Petrol, kömür gibi fosil yakıtları yakan insanlar büyük miktarda sera gazı üretecektir. Bu sera gazları, güneş radyasyonundan gelen görünür ışığa karşı oldukça şeffaftır, ancak dünya tarafından yayılan uzun dalga radyasyonuna karşı oldukça emicidir ve yer radyasyonunu güçlü bir şekilde emebilir. Yeryüzündeki kızılötesi ışınlar, dünyanın sıcaklığının yükselmesine neden olur, yani sera etkisi. Küresel ısınma, küresel yağışları yeniden dağıtacak, buzulları ve permafrostu eritecek ve sadece doğal ekosistemlerin dengesini tehlikeye atmakla kalmayıp aynı zamanda insanın hayatta kalmasını da tehdit eden deniz seviyelerini yükseltecektir. Karadaki sera gazı emisyonu kıtanın sıcaklığının yükselmesine neden olmuş, kıta ile okyanus arasındaki sıcaklık farkı küçülmüş, bu da hava akışını yavaşlatmış ve duman kısa sürede havaya uçurulamamıştır. Bugün, gezegenimiz son 2000 yılda olduğundan daha sıcak ve durum kötüleşmeye devam ederse, bu yüzyılın sonuna kadar, Dünya'nın sıcaklığı 2 milyon yılın en yüksek seviyesine tırmanacak.

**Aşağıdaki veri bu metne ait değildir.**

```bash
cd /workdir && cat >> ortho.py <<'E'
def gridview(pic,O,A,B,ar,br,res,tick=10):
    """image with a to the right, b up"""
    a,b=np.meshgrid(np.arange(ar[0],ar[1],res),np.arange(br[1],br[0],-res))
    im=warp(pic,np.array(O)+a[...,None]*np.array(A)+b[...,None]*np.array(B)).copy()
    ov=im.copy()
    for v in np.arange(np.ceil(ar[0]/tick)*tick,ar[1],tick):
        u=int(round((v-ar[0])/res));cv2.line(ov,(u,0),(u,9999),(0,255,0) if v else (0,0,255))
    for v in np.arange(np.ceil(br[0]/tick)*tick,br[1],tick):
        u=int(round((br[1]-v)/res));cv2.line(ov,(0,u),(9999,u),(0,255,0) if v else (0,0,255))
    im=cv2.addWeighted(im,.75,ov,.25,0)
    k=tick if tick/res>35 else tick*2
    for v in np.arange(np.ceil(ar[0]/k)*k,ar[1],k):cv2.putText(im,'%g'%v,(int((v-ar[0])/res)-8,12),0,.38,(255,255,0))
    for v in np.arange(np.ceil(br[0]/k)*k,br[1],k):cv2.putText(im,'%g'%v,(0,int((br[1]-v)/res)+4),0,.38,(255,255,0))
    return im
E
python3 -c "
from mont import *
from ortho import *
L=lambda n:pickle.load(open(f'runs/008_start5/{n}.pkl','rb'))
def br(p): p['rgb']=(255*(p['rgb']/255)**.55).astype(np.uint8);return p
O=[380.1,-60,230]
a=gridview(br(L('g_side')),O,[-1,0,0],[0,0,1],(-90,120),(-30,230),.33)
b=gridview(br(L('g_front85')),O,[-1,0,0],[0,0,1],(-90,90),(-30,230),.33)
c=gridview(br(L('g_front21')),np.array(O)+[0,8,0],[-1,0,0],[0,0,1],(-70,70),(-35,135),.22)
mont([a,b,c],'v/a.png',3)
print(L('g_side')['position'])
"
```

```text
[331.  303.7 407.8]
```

Güneş enerjisi Dünya'nın sıcaklık dengesini bozmayacak
Güneş enerjisi üretimi, batarya bileşenlerini veya termal enerji makinelerini kullanarak güneş enerjisini doğrudan elektrik enerjisine dönüştüren bir cihazdır. Fosil yakıtları tüketmez. Dünyanın sıcaklık denge sisteminde, daha fazla enerji üretmez; Güneş enerjisi santralleri çatıya ve toprağa inşa edilmiştir ve sera yoktur. Gaz emisyonları dünyanın dış radyasyonunu etkilemeyecektir; Güneş enerjisi santralleri genellikle ekilemeyen topraklar üzerine inşa edilir, bu nedenle ışık enerjisinin dünyadaki diğer yeşil bitkiler (algler dahil) tarafından emilimini etkilemez.